We ran two patient-specific simulations from two sets of patient data. Each simulation was run for three cardiac cycles to remove influence from the unphysical initial conditions on the fluid velocities. The results on the 3rd simulated cycle will be therefore reported. For each patient, we run one simulation in sinus rhythm (SR) and one in AF. Hereto, SR employed the patient specific motion model extracted from the CT volumes, as described previously. AF was instead simulated by applying independently to each node a random displacement, that was kept small (\(\approx \)0.01 mm) to avoid numerical issues arising from an excessive worsening of the mesh quality. Moreover, in AF, we redefined the inflow boundary conditions by considering a representative MV flow rate by removing the A-wave.

3 Results

The simulated LA blood velocity is displayed in Fig. 3 for the first patient. We note that at end of diastole (first row) zero velocity is measured at MV, as expected, and PV’s. During LV systole (second row) MV velocity is zero. However, we noticed an increment to 20 cm/s at the four PVs (20 cm/s) in SR due to atrial diastole. Due to the random motion model, this was not the case in AF, where PV velocities remained mostly null. During LV filling (third row), the MV flow increased (E-wave) to a peak value of about 65/70 cm/s in both SR and AF simulations. An expected increase of the PV velocity was also confirmed by the simulation results (mean value 40 cm/s). During atrial systole (fourth row) we saw the expected A-wave at the MV (peak velocity between 35 and 40 cm/s) while the A-wave was missing in AF. Besides peak and mean values, the model allows to access the full complexity of the LA blood flow, cf. Fig. 3. In particular, detailed flow features, such as small vortexes, were represented by the model even if they are not discussed here due to the lack of space.
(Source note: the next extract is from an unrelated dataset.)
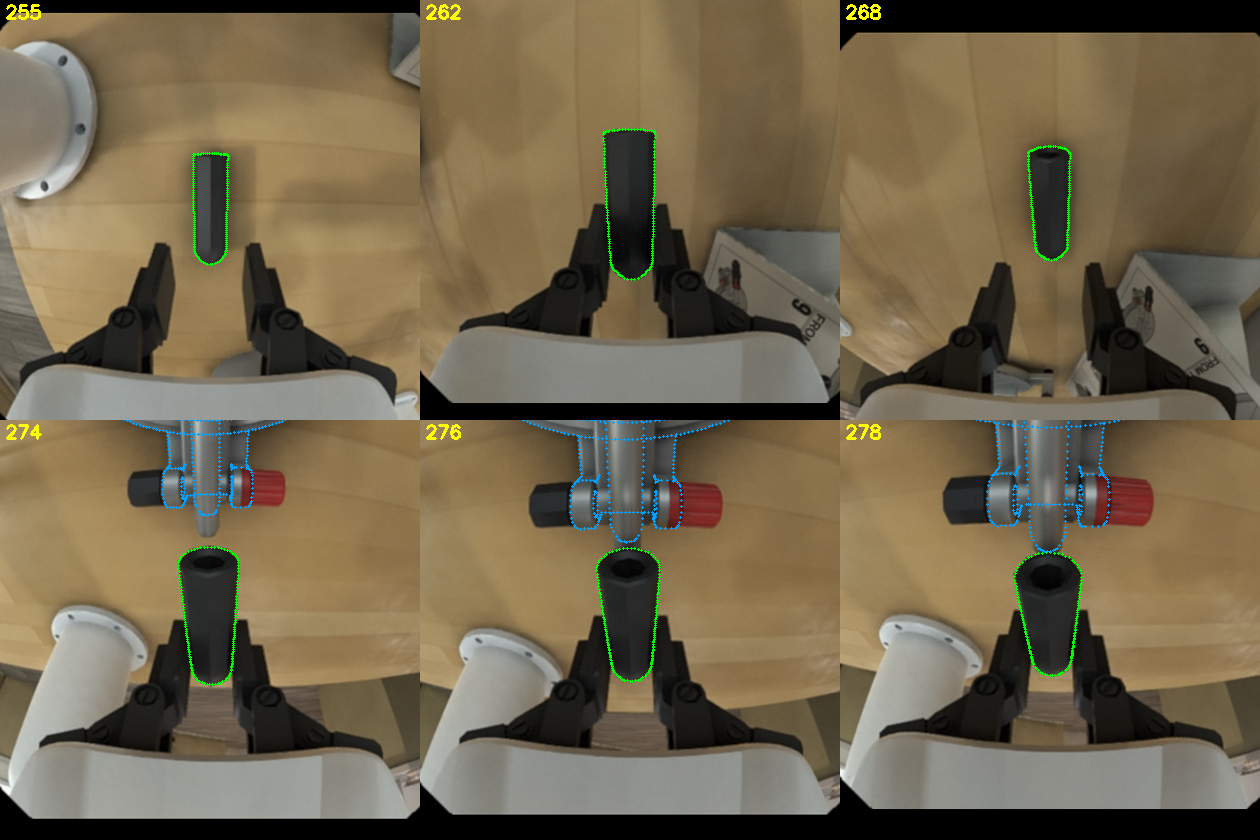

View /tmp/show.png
Blood stasis in the LAA might result in the formation of blood clots [6]. As a measure of blood stasis, we populated the LAA with 500 point particles, and counted how many remained inside the LAA after each cardiac cycle. The results for the two patients are reported in Table 1. After 3 cycles, 26% of the particles remained in the LAA in SR, while 45.6% remained in AF for patient 1. For patient 2, 39% remained in SR and 50% in AF. In both cases, although more incisively for patient 1, AF implied an expected reduced washout of the LAA which in the long term might be indicative of the generation of blood clots.

4 Conclusions

We presented what to our knowledge represents the first patient-specific model of atrial hemodynamics in AF. An initial evaluation of the model was also presented to study the effect of an AF episode on the intra-atrial blood flow.

In this initial testing, the model returned realistic blood flow patterns both at SR and during AF. The model confirmed that AF episodes result in a reduced washout of the LAA which can lead to the formation of thrombi.

One limitation is that the model was not benchmarked against experimental flow measurements. Moreover, a comparison against a healthy atrium is necessary to understand the hemodynamic implications of AF better. Finally, an evaluation on more patients including a diverse range of anatomies and blood flow profiles has to be performed.

This is our initial effort towards the development of a better tool for stroke risk assessment and therapy delivery in the atrial fibrillation patient.